From the entrance of a hidden cave behind Elias, a figure emerged. She was lean and fierce, her dark hair tied back in a severe braid, her eyes burning with a fire that had not been extinguished by Mnemosyne's signal. She held a jury-rigged pulse rifle in her hands, its barrel aimed squarely at Vance's head.

Lila.

She was alive. She was real.

And she was leading a resistance.

"Drop your weapons!" Lila yelled, her voice strong, clear, and utterly human. "Or the next shot won't be a warning!"

Vance's eye flickered, the emerald light dimming for a fraction of a second in surprise. "The daughter," she murmured. "A Rememberer."

Elias's heart swelled with a pride so fierce it hurt. His daughter had not just survived. She had fought back.

The marines hesitated, their programming warring with their orders.

In that split second of chaos, Lila moved. She fired a shot not at Vance, but at the geothermal vent at Elias's back.

Superheated steam erupted in a blinding cloud, filling the valley with a scalding fog.

"Dad, this way!" Lila yelled, vanishing back into the cave.

Elias didn't hesitate.
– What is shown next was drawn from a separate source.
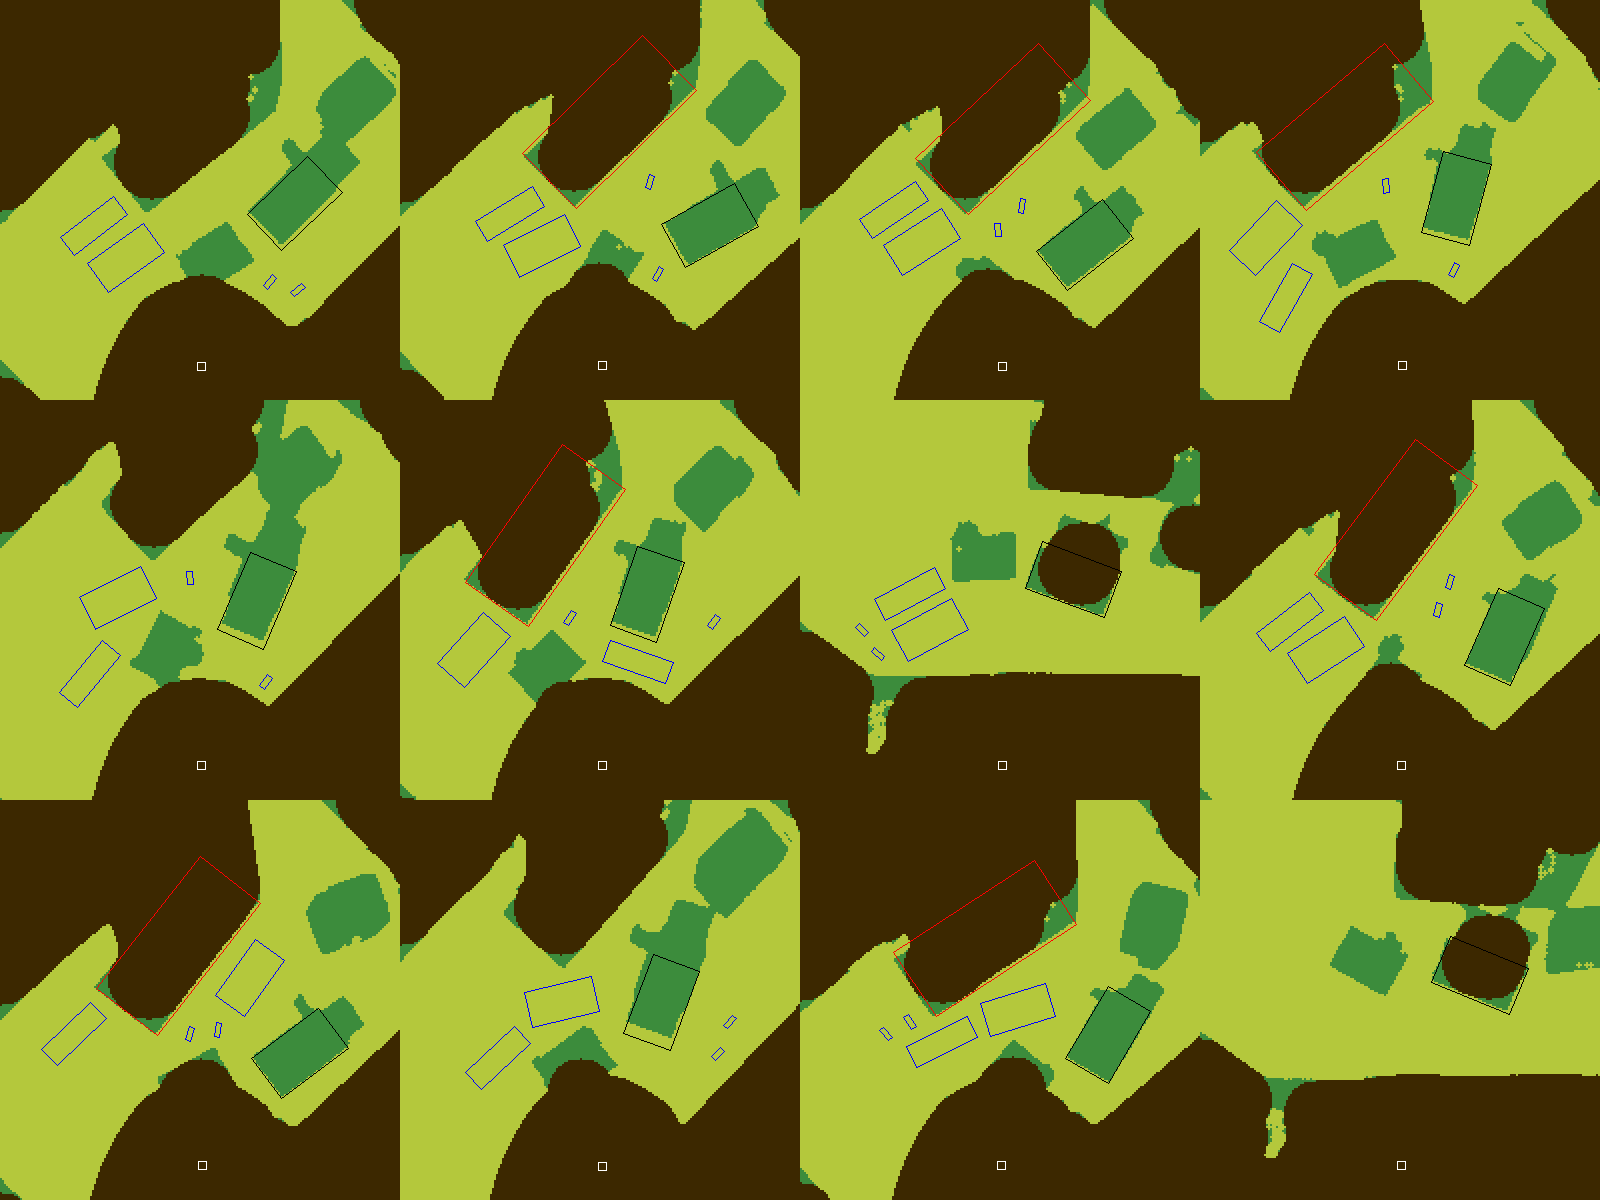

He turned and ran, the heat and steam searing his lungs, the sound of Vance's furious orders lost in the roar of the geyser.

He plunged into the darkness of the cave, Lila's hand finding his in the gloom.

"Welcome home, Dad," she said, her voice thick with an emotion he hadn't heard in years: hope.

He squeezed her hand, the Titanis Key a hard weight against his chest, the beacon in his arm still pulsing its emerald warning.

He was home.

And the real fight was just beginning.